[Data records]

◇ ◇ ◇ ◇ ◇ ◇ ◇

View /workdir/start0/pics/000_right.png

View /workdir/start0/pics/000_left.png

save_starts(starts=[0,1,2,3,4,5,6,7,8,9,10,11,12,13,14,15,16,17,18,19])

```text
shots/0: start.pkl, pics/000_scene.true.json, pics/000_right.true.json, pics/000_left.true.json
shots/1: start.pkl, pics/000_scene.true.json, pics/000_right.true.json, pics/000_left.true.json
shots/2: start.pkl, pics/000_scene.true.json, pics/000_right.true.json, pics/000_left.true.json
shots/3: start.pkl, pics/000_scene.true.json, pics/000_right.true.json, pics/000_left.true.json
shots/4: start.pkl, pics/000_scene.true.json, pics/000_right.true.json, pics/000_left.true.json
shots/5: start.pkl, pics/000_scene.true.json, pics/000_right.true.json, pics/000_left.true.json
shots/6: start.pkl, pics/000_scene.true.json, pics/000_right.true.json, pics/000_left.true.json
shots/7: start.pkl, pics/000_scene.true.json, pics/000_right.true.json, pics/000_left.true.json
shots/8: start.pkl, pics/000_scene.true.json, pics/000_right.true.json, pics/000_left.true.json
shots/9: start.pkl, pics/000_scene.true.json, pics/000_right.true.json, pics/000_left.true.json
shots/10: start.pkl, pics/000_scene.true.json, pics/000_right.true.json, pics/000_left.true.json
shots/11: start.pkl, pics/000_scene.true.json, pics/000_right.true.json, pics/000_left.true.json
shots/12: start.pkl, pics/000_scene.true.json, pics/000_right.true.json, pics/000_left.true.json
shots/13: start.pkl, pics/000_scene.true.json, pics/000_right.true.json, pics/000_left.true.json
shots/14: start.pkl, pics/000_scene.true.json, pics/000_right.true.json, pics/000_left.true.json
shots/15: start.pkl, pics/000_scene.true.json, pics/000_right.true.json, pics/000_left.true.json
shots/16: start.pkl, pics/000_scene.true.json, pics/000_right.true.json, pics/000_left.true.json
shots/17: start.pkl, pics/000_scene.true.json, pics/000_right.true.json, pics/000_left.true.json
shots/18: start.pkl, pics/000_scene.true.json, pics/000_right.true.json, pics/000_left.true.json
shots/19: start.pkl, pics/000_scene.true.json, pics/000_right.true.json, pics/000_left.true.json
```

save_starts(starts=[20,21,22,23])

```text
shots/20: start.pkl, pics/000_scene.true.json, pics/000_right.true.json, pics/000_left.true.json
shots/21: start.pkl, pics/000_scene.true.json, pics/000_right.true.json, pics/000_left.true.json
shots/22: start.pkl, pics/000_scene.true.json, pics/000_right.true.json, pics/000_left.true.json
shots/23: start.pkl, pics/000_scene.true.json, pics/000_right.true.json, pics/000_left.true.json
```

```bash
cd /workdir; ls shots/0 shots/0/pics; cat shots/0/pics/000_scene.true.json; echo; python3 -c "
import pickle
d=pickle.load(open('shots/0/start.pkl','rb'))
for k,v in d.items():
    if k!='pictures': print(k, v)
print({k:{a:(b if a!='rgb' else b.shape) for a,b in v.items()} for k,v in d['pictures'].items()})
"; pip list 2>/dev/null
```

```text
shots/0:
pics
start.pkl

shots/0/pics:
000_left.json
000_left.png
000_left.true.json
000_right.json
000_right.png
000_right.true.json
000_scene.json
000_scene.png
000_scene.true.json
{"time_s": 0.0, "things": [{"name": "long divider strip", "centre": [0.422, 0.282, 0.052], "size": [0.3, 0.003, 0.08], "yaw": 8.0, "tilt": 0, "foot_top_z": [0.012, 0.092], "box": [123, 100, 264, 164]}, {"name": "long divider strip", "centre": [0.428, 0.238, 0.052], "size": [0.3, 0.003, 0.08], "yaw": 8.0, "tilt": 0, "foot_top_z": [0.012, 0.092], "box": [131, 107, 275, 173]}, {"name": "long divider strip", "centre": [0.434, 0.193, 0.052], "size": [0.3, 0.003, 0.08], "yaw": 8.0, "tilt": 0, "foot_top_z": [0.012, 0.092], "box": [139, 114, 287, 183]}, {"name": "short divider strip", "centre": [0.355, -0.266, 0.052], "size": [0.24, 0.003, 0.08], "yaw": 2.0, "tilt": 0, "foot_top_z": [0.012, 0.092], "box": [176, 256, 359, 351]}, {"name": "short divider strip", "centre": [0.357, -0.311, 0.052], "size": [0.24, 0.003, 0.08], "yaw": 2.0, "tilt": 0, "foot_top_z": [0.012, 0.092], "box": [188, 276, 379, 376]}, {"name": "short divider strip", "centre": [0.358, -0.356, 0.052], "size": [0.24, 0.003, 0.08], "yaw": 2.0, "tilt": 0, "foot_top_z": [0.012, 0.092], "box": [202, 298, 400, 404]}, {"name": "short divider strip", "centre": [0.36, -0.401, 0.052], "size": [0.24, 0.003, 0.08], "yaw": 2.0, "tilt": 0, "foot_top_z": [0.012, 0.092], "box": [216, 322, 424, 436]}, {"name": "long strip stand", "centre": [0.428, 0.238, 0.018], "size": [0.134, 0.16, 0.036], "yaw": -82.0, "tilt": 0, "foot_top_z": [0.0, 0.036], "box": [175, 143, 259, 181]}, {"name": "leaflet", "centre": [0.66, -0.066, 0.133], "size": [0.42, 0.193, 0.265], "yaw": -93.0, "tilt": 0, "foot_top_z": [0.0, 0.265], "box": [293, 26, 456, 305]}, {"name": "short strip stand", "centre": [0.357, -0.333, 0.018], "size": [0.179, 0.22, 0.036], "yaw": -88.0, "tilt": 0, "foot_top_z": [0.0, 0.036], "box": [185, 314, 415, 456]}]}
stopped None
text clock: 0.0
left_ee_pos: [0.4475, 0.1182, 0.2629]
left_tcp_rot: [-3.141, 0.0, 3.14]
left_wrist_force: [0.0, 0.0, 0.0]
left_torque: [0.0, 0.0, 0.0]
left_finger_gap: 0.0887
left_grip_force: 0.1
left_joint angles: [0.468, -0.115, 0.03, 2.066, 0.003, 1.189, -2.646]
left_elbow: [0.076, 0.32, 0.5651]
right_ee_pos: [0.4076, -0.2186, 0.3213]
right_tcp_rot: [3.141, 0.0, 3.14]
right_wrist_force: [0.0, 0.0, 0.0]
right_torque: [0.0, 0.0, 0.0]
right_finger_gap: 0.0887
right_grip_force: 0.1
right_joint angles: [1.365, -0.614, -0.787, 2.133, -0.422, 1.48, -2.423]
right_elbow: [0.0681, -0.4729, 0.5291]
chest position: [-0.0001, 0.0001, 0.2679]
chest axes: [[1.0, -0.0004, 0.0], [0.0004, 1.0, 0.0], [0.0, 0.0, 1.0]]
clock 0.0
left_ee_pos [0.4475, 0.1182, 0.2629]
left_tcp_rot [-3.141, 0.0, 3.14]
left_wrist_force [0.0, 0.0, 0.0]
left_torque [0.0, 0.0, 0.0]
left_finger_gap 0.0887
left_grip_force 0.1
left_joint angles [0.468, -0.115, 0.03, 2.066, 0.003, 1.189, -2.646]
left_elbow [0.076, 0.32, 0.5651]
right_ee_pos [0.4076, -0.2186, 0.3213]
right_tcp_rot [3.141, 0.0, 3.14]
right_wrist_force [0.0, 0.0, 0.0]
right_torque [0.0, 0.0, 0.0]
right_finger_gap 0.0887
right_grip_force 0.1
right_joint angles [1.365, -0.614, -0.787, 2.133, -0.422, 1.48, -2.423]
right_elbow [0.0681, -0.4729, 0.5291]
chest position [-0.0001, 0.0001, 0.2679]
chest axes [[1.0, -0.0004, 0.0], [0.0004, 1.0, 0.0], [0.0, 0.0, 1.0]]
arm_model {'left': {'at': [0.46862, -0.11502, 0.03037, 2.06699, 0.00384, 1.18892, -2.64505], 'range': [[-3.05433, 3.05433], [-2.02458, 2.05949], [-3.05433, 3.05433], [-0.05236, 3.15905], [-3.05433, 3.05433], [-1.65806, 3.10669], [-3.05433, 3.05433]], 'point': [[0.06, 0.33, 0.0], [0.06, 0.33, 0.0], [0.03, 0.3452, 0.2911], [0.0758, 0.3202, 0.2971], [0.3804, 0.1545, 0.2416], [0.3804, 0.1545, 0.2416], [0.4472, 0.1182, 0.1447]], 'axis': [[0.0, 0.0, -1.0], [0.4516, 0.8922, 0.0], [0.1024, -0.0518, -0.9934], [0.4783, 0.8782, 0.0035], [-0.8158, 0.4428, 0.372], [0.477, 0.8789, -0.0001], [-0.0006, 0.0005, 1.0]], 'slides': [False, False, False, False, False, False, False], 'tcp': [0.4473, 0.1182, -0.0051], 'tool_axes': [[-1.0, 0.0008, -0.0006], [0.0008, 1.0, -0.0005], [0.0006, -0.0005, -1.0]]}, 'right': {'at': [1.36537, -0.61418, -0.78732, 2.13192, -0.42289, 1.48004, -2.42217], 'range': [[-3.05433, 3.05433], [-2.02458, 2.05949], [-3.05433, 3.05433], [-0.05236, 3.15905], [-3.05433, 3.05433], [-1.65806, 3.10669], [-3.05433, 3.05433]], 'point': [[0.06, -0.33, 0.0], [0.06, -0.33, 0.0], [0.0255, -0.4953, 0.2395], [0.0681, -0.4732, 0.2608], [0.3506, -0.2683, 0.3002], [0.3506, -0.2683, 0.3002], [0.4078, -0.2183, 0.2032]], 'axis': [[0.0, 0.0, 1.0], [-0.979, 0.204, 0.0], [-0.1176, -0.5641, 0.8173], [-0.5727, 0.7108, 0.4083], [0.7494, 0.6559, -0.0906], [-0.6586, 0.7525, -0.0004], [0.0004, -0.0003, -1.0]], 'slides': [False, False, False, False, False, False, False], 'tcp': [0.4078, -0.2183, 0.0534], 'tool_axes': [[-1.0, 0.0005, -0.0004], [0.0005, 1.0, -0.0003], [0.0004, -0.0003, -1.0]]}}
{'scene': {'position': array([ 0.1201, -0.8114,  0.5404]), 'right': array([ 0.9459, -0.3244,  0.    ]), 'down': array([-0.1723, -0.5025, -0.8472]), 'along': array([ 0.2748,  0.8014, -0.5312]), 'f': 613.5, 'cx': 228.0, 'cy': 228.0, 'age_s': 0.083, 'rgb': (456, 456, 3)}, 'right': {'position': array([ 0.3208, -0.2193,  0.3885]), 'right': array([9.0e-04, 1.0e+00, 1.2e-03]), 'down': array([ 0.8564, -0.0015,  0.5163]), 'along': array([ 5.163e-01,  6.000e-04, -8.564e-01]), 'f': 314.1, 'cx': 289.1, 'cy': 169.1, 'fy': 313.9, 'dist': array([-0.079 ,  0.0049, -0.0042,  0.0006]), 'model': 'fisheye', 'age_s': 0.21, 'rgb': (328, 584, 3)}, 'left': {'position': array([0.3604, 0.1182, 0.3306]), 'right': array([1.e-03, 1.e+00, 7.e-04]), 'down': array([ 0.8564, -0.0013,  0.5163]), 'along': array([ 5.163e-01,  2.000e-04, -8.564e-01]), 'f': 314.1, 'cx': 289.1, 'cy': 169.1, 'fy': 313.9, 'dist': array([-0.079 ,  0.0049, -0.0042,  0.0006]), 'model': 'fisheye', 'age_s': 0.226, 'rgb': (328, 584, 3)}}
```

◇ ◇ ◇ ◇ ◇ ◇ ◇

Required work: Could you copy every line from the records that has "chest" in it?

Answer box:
chest position: [-0.0001, 0.0001, 0.2679]
chest axes: [[1.0, -0.0004, 0.0], [0.0004, 1.0, 0.0], [0.0, 0.0, 1.0]]
chest position [-0.0001, 0.0001, 0.2679]
chest axes [[1.0, -0.0004, 0.0], [0.0004, 1.0, 0.0], [0.0, 0.0, 1.0]]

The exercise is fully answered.